Showing the existence of separating hyperplanes using the Hahn-Banach theorem

Question

I am trying to show the existence of separating hyperplanes for points $v$ outside of any compact, convex, equilibrated set $X \subseteq V$ that contains $0$ in its interior. I know that since $X$ has these properties, a norm $\nu_X: X → \mathbb{R}$ with unit ball $X$ can be defined by $\nu_X(x) = \inf\{\alpha > 0 | \frac1\alpha x ∈ X\}$. So $\max\{\nu_X(x)|x \in X\} = 1$, then by the Hahn-Banach theorem, $\nu_X$ can be extended to a linear functional on $V$ whose maximum magnitude on the unit $\nu$-sphere in $V$ is $1$. Since $v \notin X$, then $\nu_X(v) > 1$, so $\nu_X(v) > \nu_X(x)$ for all $x \in X$, which implies the existence of a separating hyperplane. Is my work correct? I feel like I never really used the Hahn-Banach theorem. Can someone explain why exactly I need Hahn-Banach?
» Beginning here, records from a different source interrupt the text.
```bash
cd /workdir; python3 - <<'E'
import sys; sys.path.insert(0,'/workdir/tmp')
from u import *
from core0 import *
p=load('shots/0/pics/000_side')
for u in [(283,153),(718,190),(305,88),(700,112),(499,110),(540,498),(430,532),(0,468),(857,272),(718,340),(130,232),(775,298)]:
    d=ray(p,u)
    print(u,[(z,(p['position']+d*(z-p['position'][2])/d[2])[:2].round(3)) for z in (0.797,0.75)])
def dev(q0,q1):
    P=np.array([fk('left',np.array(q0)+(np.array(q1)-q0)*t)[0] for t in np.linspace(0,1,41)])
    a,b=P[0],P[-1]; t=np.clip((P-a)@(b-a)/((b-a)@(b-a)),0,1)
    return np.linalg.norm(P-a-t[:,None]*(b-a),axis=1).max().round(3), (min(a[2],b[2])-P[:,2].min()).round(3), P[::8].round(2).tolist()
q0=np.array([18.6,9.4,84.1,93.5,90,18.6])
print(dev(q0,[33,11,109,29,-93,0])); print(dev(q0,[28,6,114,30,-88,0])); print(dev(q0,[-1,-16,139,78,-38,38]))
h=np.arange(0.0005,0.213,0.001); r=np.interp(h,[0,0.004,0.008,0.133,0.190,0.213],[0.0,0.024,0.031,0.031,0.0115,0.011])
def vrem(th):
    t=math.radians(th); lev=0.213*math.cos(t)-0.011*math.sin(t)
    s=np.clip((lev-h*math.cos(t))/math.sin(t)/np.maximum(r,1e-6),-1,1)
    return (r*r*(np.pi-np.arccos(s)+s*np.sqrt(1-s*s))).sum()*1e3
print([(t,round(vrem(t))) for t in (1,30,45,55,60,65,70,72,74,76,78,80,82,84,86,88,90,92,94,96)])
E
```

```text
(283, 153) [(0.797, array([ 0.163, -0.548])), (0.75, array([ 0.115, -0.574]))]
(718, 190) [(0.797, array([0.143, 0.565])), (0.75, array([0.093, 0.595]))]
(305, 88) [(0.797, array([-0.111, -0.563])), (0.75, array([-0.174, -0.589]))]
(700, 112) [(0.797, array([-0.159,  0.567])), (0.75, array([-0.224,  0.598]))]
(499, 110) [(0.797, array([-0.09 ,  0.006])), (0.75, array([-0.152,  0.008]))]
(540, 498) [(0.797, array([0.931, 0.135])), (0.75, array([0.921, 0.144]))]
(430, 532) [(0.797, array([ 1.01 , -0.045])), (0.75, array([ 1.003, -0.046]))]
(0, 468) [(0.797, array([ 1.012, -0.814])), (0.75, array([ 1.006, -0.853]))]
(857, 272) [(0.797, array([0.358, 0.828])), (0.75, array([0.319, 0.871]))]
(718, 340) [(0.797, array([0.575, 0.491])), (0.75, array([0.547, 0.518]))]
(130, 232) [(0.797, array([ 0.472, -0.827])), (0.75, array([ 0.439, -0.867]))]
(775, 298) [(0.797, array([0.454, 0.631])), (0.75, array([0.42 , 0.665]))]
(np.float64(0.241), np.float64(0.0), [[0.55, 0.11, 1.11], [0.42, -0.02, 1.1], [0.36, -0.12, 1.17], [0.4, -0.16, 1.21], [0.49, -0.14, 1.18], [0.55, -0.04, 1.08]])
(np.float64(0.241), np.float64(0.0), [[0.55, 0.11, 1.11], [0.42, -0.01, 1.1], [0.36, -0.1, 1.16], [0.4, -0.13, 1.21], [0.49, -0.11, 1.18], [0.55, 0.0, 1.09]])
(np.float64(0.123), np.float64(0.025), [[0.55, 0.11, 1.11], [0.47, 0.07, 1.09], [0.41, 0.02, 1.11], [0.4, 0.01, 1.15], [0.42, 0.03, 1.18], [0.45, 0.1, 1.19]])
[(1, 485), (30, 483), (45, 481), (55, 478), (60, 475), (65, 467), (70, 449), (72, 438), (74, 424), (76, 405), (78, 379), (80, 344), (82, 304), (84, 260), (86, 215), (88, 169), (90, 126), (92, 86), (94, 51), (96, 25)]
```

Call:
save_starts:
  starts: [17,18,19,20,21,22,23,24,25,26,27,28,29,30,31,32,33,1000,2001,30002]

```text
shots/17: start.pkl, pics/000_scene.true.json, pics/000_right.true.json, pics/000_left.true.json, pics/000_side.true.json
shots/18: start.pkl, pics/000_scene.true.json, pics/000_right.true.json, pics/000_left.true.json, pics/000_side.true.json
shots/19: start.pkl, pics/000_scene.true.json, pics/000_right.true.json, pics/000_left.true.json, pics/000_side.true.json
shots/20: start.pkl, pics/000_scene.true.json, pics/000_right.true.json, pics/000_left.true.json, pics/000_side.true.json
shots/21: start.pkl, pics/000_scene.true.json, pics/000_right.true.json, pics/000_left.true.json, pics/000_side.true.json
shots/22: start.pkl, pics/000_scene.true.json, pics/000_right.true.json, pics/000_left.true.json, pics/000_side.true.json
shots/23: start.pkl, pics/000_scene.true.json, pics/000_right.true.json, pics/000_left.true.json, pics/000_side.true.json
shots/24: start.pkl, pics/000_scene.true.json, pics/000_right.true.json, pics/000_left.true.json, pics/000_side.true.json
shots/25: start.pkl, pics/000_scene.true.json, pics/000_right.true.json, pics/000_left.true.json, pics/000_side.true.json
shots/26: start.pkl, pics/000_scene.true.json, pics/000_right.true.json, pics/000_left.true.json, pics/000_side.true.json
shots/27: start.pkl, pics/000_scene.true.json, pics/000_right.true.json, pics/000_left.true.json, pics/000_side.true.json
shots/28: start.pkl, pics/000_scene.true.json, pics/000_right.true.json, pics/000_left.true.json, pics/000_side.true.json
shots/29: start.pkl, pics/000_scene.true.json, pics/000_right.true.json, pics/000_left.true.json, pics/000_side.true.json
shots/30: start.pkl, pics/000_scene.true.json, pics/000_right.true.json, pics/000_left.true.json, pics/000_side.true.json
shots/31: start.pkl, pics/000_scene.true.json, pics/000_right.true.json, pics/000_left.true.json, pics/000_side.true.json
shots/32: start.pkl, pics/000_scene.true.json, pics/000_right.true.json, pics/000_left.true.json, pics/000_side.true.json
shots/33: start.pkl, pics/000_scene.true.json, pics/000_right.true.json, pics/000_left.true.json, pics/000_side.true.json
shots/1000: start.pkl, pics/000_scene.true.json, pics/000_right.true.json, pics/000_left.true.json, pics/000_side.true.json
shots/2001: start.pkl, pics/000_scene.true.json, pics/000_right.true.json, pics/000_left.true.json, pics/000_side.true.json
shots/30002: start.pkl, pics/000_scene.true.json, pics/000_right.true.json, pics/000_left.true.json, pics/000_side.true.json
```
Thanks a lot in advance!

Answer 1

then by the Hahn-Banach theorem, $\nu_X$ can be extended to a linear functional on $V$

The Hahn-Banach theorem definitely doesn't say that, because no such linear functional exists. You can see this from the fact $\nu_X \geq 0$ on a neighborhood of $0$, and the only linear functional $f$ satisfying $f \geq 0$ in a neighborhood of zero is $f=0$.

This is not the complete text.